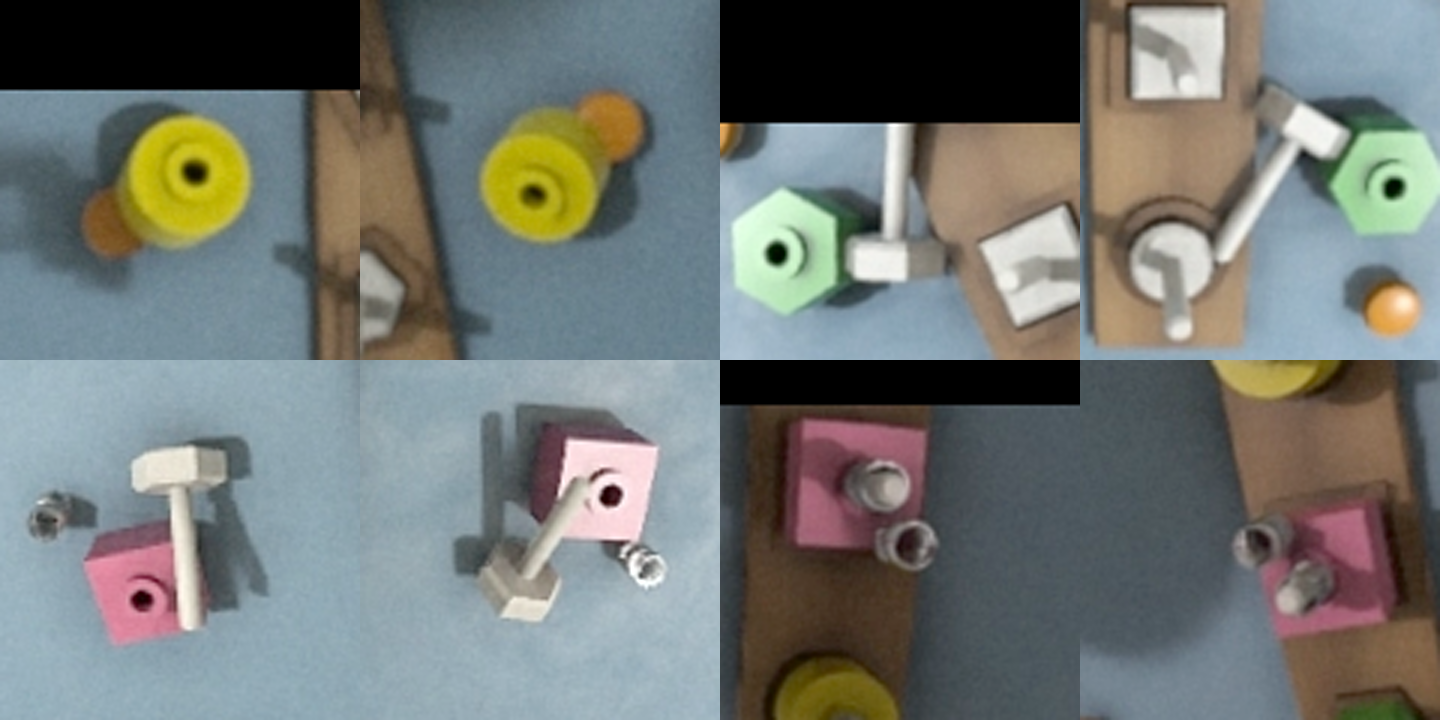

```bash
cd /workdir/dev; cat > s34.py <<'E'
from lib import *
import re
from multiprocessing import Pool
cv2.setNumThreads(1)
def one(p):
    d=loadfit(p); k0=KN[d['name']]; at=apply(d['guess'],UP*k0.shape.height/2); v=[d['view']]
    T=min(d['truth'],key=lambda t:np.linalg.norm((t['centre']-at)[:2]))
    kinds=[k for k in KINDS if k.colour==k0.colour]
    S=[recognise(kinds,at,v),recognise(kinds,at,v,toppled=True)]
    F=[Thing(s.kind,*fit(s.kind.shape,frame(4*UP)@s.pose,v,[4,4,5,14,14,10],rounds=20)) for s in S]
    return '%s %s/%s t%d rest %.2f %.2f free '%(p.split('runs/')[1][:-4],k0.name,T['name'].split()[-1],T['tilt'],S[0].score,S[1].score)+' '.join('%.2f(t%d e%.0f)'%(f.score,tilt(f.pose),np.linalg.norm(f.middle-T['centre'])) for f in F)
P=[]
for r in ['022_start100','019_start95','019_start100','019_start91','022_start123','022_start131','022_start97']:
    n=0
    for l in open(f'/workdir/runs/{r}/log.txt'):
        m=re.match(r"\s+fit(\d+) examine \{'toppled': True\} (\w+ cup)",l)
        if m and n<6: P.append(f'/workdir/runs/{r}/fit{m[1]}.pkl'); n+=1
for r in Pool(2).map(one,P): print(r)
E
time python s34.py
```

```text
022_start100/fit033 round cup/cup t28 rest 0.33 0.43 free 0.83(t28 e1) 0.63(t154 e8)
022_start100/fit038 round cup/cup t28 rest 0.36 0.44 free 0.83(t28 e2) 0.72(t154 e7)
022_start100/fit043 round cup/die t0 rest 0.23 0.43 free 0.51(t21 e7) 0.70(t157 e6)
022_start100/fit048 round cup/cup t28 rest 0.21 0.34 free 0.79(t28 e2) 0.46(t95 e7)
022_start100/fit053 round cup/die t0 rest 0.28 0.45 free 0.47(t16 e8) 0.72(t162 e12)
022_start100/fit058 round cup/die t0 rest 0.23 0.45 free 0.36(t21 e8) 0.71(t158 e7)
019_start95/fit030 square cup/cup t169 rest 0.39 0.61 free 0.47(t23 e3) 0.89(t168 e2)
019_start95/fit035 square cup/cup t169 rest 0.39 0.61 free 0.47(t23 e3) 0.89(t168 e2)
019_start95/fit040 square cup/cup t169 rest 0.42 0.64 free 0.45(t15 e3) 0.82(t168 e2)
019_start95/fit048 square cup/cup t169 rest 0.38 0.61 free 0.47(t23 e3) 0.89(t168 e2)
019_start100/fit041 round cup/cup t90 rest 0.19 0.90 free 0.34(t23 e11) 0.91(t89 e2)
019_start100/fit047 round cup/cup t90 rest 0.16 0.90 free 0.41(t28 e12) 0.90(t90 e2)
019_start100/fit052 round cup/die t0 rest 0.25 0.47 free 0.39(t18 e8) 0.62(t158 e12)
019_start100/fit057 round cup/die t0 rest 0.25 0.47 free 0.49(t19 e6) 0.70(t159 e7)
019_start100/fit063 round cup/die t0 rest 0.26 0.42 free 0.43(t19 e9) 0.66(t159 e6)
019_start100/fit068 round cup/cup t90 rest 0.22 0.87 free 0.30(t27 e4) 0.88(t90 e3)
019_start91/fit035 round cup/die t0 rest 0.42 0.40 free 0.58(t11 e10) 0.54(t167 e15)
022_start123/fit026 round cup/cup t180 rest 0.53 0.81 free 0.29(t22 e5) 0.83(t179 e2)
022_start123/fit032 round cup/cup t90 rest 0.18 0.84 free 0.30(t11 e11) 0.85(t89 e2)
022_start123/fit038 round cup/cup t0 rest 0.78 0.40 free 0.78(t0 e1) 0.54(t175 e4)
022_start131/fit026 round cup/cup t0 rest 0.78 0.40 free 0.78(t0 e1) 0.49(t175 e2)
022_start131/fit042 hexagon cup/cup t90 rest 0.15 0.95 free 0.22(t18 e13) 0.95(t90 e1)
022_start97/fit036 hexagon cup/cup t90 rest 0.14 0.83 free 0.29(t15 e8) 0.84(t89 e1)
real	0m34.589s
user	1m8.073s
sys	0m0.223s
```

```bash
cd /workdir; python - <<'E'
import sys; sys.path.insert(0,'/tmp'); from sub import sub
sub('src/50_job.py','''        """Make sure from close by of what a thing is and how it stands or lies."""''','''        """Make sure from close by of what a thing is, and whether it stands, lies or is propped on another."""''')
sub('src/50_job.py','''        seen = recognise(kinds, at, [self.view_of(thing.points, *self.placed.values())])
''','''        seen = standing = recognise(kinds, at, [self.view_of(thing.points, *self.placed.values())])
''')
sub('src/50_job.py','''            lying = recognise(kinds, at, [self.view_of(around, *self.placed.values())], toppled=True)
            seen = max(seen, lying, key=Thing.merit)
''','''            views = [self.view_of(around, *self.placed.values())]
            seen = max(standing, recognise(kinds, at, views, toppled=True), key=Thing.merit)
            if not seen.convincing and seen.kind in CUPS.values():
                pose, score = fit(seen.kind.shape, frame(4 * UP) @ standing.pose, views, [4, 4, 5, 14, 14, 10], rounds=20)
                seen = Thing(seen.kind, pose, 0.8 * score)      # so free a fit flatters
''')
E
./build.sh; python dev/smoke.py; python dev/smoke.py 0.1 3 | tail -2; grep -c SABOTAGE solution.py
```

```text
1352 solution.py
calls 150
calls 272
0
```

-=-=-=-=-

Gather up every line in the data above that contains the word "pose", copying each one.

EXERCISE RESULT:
    F=[Thing(s.kind,*fit(s.kind.shape,frame(4*UP)@s.pose,v,[4,4,5,14,14,10],rounds=20)) for s in S]
    return '%s %s/%s t%d rest %.2f %.2f free '%(p.split('runs/')[1][:-4],k0.name,T['name'].split()[-1],T['tilt'],S[0].score,S[1].score)+' '.join('%.2f(t%d e%.0f)'%(f.score,tilt(f.pose),np.linalg.norm(f.middle-T['centre'])) for f in F)
                pose, score = fit(seen.kind.shape, frame(4 * UP) @ standing.pose, views, [4, 4, 5, 14, 14, 10], rounds=20)
                seen = Thing(seen.kind, pose, 0.8 * score)      # so free a fit flatters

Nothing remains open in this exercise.